Linebacker Joey Porter storms out for pregame introductions during Saturday's preseason opener.
FLAGSTAFF – Pride isn't to be underestimated.
The paychecks to play football certainly aren't small, and for that Joey Porter is thankful. The quest to win isn't a small matter either; the veteran linebacker remembers that feeling he had in Detroit in early 2007 when he won a Super Bowl with the Steelers and the memory can drive a man.
Pride, though, is what energizes Porter, what keeps him motivated in his 12th NFL season. It's what has brought him to Arizona, anxious to show he shouldn't have been unceremoniously dumped by the Dolphins in the offseason.
"Pride is about my legacy," Porter said. "I don't want to be a player that, when it is all done, they are like, 'You know, he was good for the first 10 or 12 years and then he just fell off.'
"When I leave the game, I want it to be on my terms. Where I don't think I can play at the high level, so I decide to shut it down. Not where they decide I don't have it no more and they cut me. Every day I come out here, pride plays a big role, because pride won't allow me to play mediocre."
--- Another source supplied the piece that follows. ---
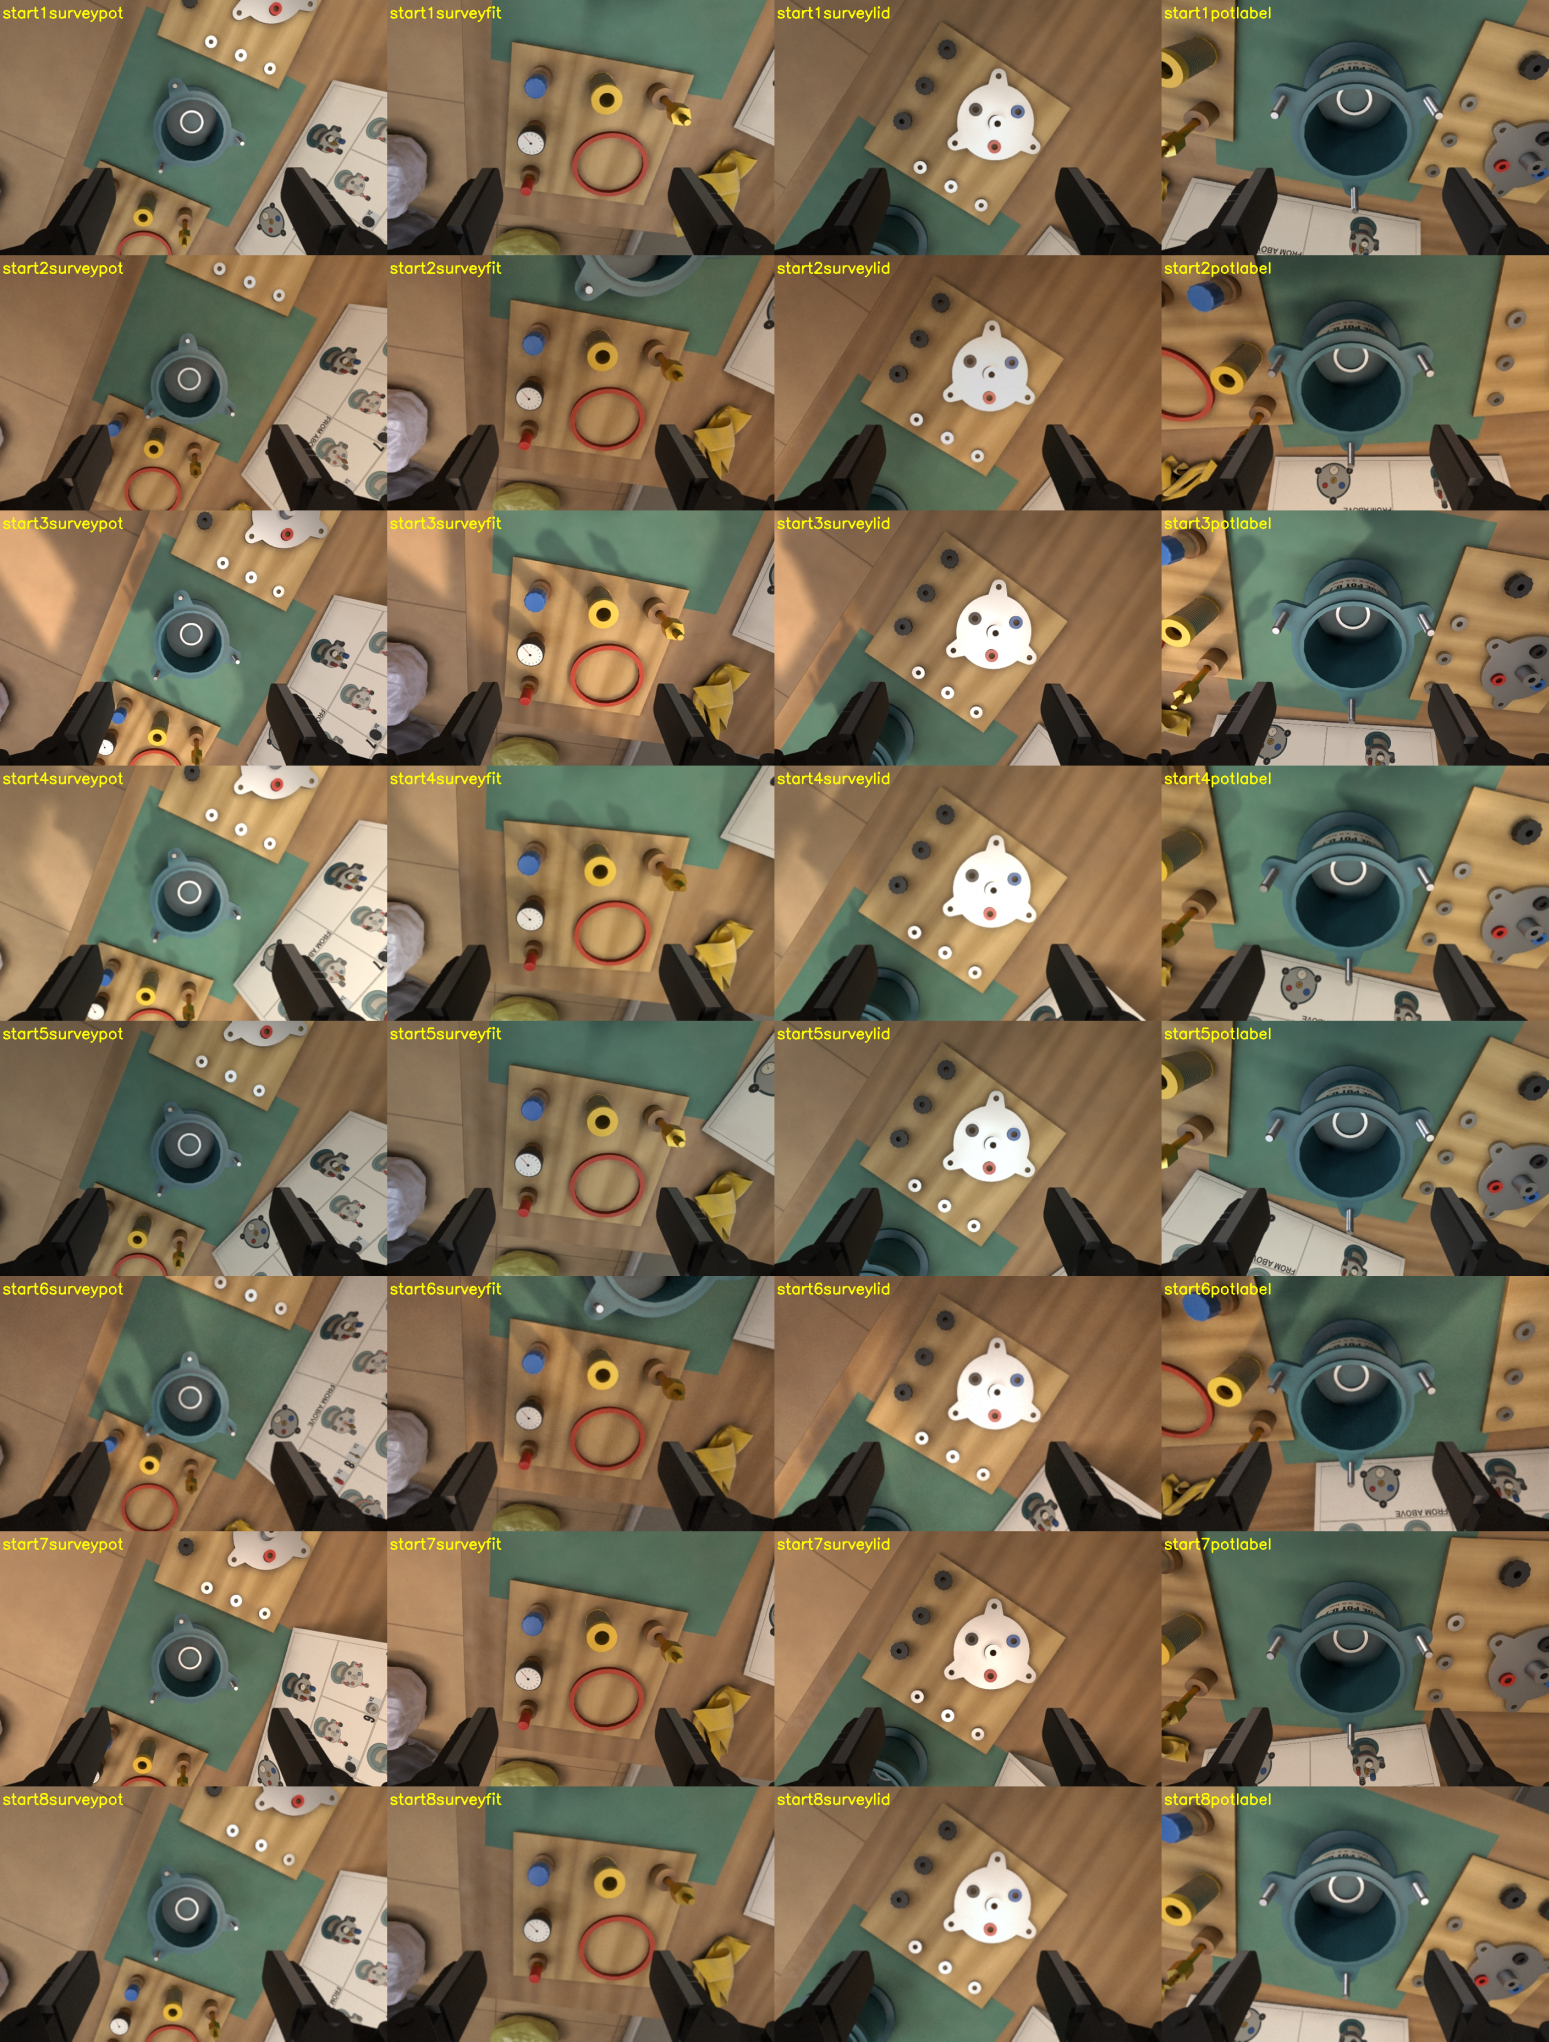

Porter is a Cardinal because he was needed. He was needed by a coaching staff that was looking for a dynamic outside pass rusher, something missing in recent seasons. He was needed by defensive veterans like Darnell Dockett and Adrian Wilson who were stinging after cohorts Karlos Dansby and Antrel Rolle skipped town in free agency. He was needed by a transitioning roster that could use Porter's simmering intensity and penchant for saying things without holding back.
Porter needed the Cardinals too. He needed to be reunited with coaches and players he had once been with in Pittsburgh that understood how he operated. And he needed to be needed, to have a team embrace him as a key component one more time.
At 33, Porter knows he doesn't have a lot of seasons left. He just wants a little time to show this season isn't his expiration date.
He had a career-high 17.5 sacks two years ago, and even last year – when he fell out of favor with the Dolphins – he had nine sacks, which would have led the Cardinals. With youth behind him (Cody Brown, the injured O'Brien Schofield), the Cards would like Porter to be able to bridge the gap for a couple of seasons until their draft picks are ready.
"There are a lot of things he brings to the table besides just sacks," coach Ken Whisenhunt said. "Joey wants sacks, and there is no question about that, and I want Joey to have sacks. But I think that won't be the determining factor in how we measure him in the season. Sometimes he is going to have to take on the pulling guard and force the run back inside. He'll have to contribute to our scheme, maybe picking for Calais Campbell or Darnell Dockett on a stunt.
"But to be clear, I do want him to have as many sacks as possible."
Porter is also the guy who bellowed at Brown at a practice earlier in camp, angry Brown let tight end Stephen Spach grab his face mask without enough retaliation. Aside from his production, he meshes well with Dockett and Wilson to bring an edge to the defense.
Whisenhunt also knows Porter well enough to want Porter to become the role model for the young players that will eventually replace him.
"You can tell Joey loves to play the game of football and he loves his teammates," rookie linebacker Daryl Washington said. "Just a great guy in the locker room, a great guy to look up to, a great personality. He is one of those motivators, gets you ready even for a practice."
That's why Porter wanted to come to Arizona. There was a trust the Cardinals wanted him to be the player he always was, the player who starred in Pittsburgh (and was crushed when the Steelers didn't bring him back in 2007).
Porter went through two coaches in three years in Miami, and while he was a Pro Bowler in 2008, his playing time dwindled last season.
"I guess how I play, how vocal I am in the locker room, with what the coaches wanted me to do, Miami's mindset was, 'We don't really want a strong personality in the locker room,' " Porter said. "I don't know if they didn't think I was leading them in the right direction or whatever the case may be, but they cut me, and I was fine with that because it was clear I wasn't one of their guys.
"(The Cardinals) knew I'd be one of the best teammates you could have, no matter the picture painted of me with other teams. It didn't matter to Whiz because he knew the real me."
Fellow linebacker and close friend Clark Haggans said Porter "embraces" the questions swirling around him. Porter insists he'd step aside if one of the younger players beats him out, although he doesn't think that'll happen. Not yet.
He's too proud to allow that to play out.
"You read the papers and the web sites and they all say the question everyone wants to know is, 'Does he still have it?' " Porter said. "My key thing is, I don't know when I lost it. That's another year I have to prove it -- to them, to the coaching staff, to the fans of Arizona and most of all, myself."